Enbridge Sees Demand for More Pipeline Capacity from Canada to US Gulf
Canadian pipeline operator Enbridge said on Friday its recent commercial process to gauge oil shippers' interest in an expansion of its Flanagan South pipeline was oversubscribed, indicating strong demand for additional oil transport capacity from Canada to the U.S. Gulf Coast.
The success of the Flanagan South open season — an industry term for the binding process pipeline companies use to notify shippers of available capacity and solicit bids — brings Enbridge closer to formally sanctioning its proposed expansion of its Mainline network, CEO Greg Ebel said on a conference call.
He said Enbridge plans to make a final investment decision on the first phase of the project, which would add 150,000 barrels of capacity to the Mainline system, before the end of this year.

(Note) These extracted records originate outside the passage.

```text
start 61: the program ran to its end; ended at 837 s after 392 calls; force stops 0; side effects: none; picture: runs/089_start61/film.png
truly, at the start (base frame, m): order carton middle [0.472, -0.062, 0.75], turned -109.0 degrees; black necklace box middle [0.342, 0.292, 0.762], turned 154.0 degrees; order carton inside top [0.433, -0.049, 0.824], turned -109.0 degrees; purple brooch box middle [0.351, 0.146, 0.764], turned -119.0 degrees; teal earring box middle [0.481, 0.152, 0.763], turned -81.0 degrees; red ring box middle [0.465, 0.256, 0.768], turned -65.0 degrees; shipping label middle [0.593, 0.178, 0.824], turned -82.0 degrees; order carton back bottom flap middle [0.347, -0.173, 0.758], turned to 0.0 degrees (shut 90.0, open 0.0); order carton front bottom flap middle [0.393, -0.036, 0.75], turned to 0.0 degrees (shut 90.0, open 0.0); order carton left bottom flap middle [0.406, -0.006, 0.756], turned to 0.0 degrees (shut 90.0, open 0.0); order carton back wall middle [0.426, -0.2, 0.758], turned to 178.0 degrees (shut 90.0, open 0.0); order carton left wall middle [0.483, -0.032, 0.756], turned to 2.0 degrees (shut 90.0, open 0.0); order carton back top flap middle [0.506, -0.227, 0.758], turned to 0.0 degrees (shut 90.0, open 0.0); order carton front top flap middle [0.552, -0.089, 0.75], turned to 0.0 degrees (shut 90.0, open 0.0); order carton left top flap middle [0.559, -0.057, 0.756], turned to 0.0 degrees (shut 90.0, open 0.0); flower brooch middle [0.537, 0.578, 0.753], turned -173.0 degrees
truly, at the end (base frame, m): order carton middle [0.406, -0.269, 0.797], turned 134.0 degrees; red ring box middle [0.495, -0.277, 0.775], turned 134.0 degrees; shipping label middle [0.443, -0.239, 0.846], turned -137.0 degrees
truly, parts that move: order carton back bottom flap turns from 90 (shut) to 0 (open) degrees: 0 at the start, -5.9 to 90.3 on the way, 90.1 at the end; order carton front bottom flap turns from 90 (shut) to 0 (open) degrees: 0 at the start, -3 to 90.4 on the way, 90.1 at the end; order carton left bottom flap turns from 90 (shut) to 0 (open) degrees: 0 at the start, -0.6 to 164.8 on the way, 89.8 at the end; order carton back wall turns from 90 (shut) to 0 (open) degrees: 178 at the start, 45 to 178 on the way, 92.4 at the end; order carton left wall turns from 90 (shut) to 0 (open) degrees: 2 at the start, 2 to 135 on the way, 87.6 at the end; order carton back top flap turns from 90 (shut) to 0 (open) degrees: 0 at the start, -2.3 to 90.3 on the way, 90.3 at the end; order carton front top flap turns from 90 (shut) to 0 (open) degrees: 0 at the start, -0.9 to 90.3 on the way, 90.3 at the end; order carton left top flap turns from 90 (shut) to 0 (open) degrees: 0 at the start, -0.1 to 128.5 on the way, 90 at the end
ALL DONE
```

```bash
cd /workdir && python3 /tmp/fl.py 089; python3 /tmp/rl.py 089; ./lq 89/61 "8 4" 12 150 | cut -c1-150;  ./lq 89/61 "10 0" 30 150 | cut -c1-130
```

Enbridge's Mainline is the largest pipeline system in North America, with the capacity to move 3 million barrels per day of crude from Western Canada to markets in Eastern Canada and the U.S. Midwest. Flanagan South is a 954-km (593-mile) connector pipeline running from Illinois to Cushing, Oklahoma, and is part of the larger Mainline network.
The Mainline system was in apportionment — a term that means demand has exceeded available pipeline capacity — for six of the first eight months of 2025, Ebel said.
Canadian oil shipments to the U.S. are exempt from tariffs, and output from Canada's oil sands continues to rise. A recent report from S&P Global estimated Canada's oil sands will produce 3.8 million bpd of crude by 2030, a 15% increase from current levels.
Canada's Trans Mountain pipeline, which ships oil from Alberta to British Columbia's west coast, where it can be exported overseas, is eyeing its own capacity increases.
Polls in Canada — the world's fourth-largest oil producer — have shown an uptick in domestic support for a new oil pipeline to overseas markets, but no private company has indicated interest in building such a project. Ebel said on Friday a new pipeline is unlikely unless the federal government repeals some of its environmental policies, such as a proposed cap on greenhouse gas emissions from the oil sands as well as an existing ban on oil tankers off British Columbia's northern coast.
Enbridge earned adjusted profit of 65 Canadian cents per share for the quarter ended June 30, beating analysts' average expectation of 57 Canadian cents, according to data compiled by LSEG.
The company reported quarterly net income of C$2.18 billion.